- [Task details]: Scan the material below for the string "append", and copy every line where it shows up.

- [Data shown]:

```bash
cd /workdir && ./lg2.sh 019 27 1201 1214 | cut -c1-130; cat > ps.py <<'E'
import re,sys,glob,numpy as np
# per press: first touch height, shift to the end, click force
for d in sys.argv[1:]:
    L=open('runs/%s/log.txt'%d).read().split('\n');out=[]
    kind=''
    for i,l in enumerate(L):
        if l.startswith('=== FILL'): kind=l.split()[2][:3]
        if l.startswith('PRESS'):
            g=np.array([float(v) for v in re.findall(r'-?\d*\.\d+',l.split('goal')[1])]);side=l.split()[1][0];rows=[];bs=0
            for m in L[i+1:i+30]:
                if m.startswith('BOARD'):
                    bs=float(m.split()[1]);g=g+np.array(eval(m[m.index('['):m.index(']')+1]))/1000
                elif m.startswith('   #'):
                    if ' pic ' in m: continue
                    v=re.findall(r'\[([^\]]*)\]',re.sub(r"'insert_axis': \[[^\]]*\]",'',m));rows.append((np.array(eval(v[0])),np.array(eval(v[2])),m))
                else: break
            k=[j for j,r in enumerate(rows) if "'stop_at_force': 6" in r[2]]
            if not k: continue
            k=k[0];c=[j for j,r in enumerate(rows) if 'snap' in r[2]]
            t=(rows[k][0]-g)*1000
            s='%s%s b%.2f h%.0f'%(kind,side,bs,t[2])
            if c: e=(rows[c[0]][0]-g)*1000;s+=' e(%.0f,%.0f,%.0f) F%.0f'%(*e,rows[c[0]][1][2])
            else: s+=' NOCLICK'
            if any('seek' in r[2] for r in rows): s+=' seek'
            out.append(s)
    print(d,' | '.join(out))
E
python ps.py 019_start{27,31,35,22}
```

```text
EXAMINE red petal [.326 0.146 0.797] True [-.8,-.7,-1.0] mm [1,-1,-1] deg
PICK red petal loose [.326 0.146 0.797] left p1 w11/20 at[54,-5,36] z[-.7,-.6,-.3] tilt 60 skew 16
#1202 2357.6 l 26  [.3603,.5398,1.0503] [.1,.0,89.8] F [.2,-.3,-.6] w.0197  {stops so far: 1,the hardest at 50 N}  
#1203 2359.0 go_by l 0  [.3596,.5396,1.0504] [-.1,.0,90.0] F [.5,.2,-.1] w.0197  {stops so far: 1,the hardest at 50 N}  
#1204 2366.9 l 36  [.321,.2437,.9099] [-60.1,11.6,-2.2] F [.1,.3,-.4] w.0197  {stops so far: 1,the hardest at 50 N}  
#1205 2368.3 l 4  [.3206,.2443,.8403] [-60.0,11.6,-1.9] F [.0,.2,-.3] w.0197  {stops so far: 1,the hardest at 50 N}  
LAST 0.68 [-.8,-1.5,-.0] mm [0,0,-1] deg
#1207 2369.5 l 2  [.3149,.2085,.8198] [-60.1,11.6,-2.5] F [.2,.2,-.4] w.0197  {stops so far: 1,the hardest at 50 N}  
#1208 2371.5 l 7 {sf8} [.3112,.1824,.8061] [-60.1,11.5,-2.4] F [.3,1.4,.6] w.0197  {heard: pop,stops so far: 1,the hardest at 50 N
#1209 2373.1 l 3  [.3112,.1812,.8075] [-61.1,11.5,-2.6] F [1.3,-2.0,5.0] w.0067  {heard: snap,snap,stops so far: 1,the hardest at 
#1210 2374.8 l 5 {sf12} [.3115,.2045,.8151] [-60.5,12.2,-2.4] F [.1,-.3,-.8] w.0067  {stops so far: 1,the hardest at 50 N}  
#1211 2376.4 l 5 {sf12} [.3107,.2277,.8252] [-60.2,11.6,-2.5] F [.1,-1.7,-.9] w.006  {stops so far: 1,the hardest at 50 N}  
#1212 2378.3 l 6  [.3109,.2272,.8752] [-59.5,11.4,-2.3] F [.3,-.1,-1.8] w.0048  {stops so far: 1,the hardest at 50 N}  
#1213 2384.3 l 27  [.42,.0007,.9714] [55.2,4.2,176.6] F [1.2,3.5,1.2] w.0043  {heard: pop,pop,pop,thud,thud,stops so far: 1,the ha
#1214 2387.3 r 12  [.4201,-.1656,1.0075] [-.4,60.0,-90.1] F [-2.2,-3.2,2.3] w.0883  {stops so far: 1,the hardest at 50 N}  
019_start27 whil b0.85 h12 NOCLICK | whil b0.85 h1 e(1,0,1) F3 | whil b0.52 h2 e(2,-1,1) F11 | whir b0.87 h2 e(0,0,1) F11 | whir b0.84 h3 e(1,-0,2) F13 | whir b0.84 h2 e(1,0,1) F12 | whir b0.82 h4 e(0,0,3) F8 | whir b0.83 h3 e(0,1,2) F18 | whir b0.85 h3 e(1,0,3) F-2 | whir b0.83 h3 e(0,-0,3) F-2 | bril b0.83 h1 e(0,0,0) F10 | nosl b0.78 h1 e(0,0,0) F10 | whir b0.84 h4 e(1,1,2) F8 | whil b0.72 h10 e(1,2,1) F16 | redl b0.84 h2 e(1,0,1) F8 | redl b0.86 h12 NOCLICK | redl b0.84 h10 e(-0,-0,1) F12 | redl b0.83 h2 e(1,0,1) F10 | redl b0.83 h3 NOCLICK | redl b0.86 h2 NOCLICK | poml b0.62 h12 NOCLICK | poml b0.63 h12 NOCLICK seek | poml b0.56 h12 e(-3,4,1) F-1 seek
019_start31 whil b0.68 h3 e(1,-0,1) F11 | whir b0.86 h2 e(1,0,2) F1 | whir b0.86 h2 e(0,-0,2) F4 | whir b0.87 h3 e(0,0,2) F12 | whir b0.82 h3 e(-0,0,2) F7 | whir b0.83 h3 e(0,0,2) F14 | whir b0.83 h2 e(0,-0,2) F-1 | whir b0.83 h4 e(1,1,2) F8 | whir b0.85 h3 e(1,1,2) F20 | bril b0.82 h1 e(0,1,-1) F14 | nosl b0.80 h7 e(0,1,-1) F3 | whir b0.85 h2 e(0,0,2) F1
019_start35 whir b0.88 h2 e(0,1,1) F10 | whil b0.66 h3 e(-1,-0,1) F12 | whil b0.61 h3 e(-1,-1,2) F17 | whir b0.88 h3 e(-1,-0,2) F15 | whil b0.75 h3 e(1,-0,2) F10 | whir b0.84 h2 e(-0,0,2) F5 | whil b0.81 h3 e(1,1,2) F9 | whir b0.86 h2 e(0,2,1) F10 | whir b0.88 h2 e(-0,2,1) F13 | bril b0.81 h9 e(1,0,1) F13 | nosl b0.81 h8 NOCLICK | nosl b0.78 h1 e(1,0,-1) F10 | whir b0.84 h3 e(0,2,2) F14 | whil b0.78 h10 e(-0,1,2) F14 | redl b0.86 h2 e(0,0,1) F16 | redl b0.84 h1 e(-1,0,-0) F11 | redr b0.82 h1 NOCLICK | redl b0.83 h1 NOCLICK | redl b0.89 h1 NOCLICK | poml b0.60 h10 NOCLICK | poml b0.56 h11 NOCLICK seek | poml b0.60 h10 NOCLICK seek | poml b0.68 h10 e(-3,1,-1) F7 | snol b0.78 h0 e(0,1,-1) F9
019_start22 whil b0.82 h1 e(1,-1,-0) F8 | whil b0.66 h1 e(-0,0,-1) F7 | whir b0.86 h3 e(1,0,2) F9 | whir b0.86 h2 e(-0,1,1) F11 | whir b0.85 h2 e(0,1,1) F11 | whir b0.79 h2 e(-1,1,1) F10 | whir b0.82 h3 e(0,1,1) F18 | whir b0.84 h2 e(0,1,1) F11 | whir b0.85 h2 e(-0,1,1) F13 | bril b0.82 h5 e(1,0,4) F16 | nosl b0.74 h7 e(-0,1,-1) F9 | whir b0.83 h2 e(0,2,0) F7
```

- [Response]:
                    v=re.findall(r'\[([^\]]*)\]',re.sub(r"'insert_axis': \[[^\]]*\]",'',m));rows.append((np.array(eval(v[0])),np.array(eval(v[2])),m))
            out.append(s)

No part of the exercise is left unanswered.